Synergizing Physically Constrained MCMC and Chemical-Informed Gaussian Processes for Reaction Network Discovery
arXiv:2606.23757v1 Announce Type: new Abstract: Extracting interpretable governing equations from sparse, noisy chemical time-series data remains difficult because discrete reaction topology and continuous kinetic parameters are tightly coupled. We present PC-MCMC-CIGP, a reproducible gray-box workflow that combines spike-and-slab topology sampling, hard conservation and thermodynamic screening, and a Chemical-Informed Gaussian Process (CIGP) residual model for parameter calibration and experimental design. The methodological contribution is not a new MCMC or GP family in isolation; rather, it is the integration of these components into a physically constrained workflow with explicit uncertainty-aware acquisition choices.
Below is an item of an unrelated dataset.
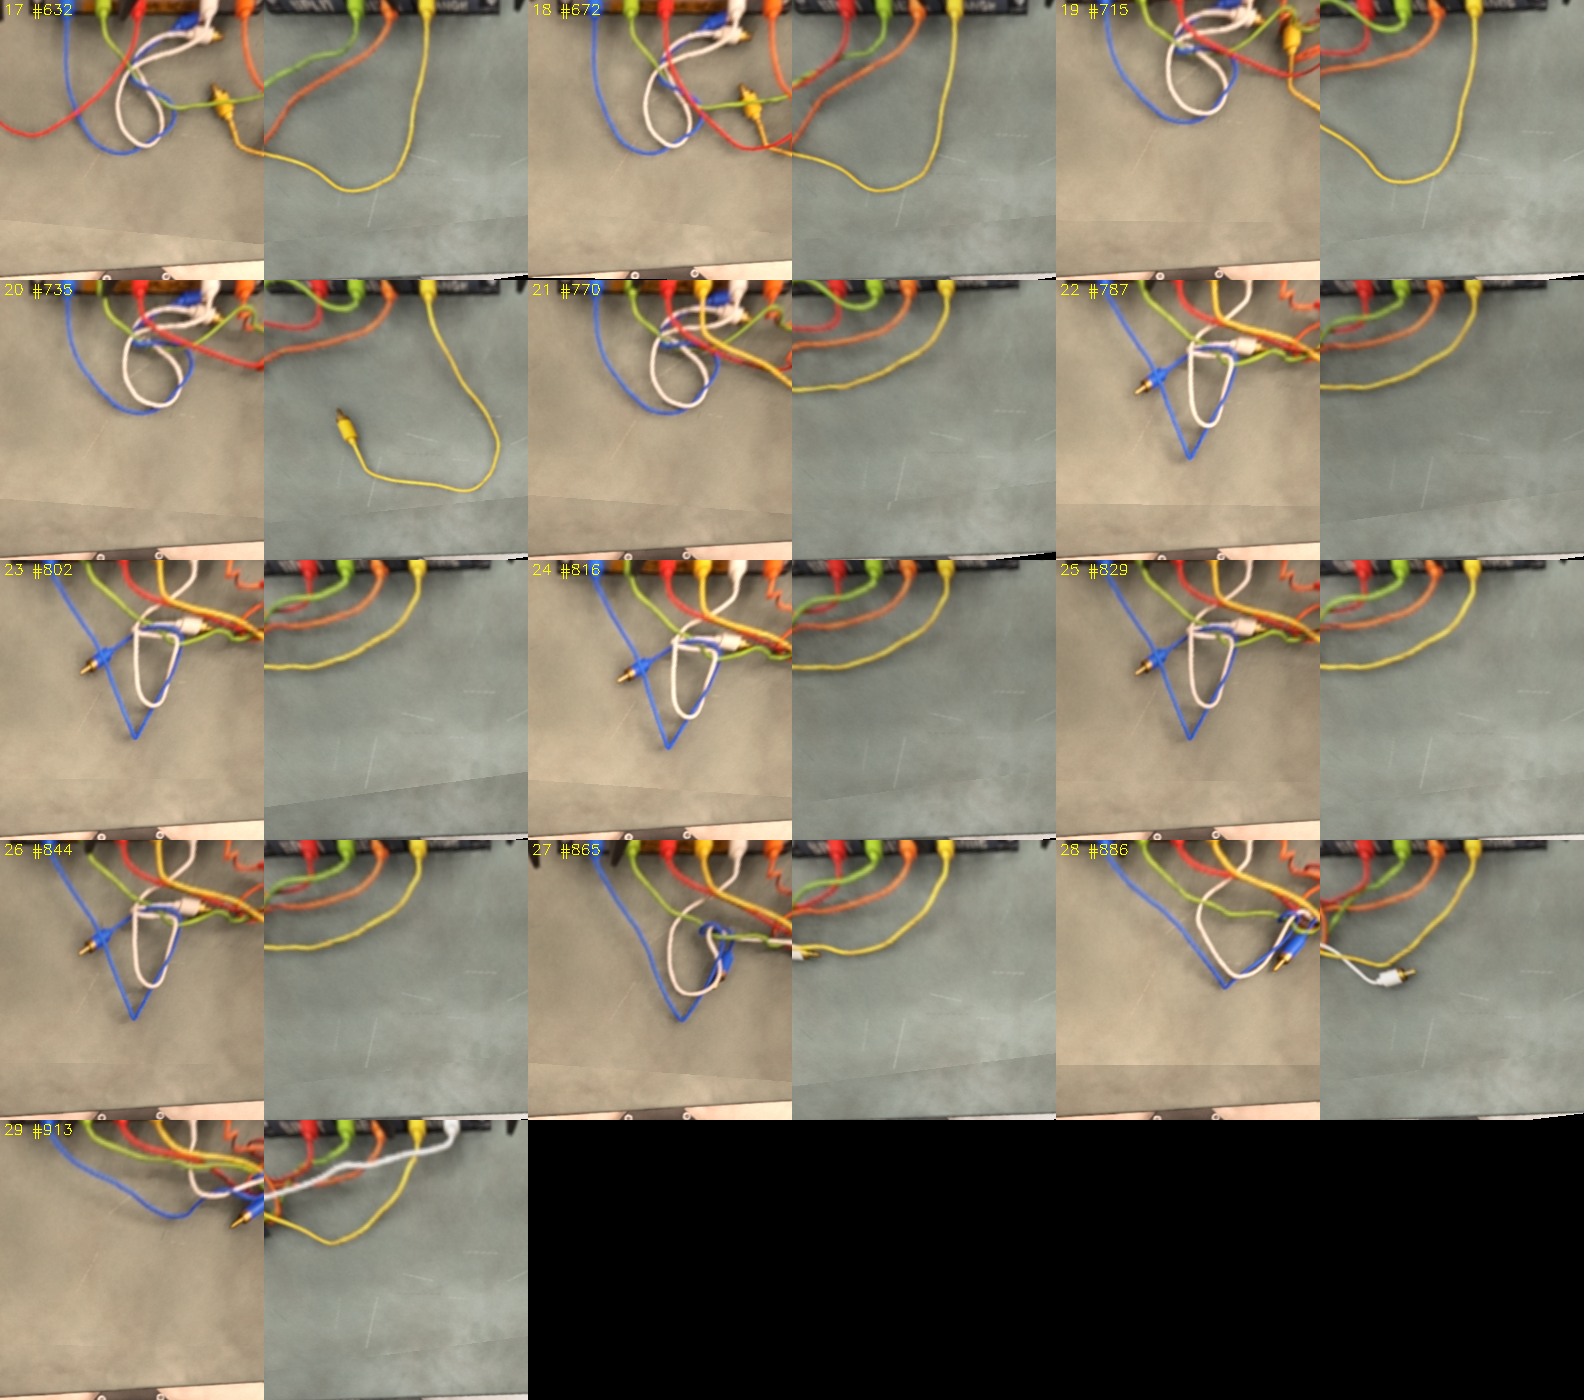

On the H2 + Br2 benchmark, the constrained sampler distinguishes elementary radical pathways from deceptive phenomenological fits in our experiments. On styrene epoxidation, the CIGP optimization loop improves final yield by 12.5% over the reported GP-BO baseline. A new 10-seed acquisition study shows that EI, GWU, PC-EI, uncertainty sampling, discrepancy hunting, and random search have different trade-offs: PC-EI substantially reduces low-yield BO suggestions, while EI-style criteria give the strongest final-yield performance.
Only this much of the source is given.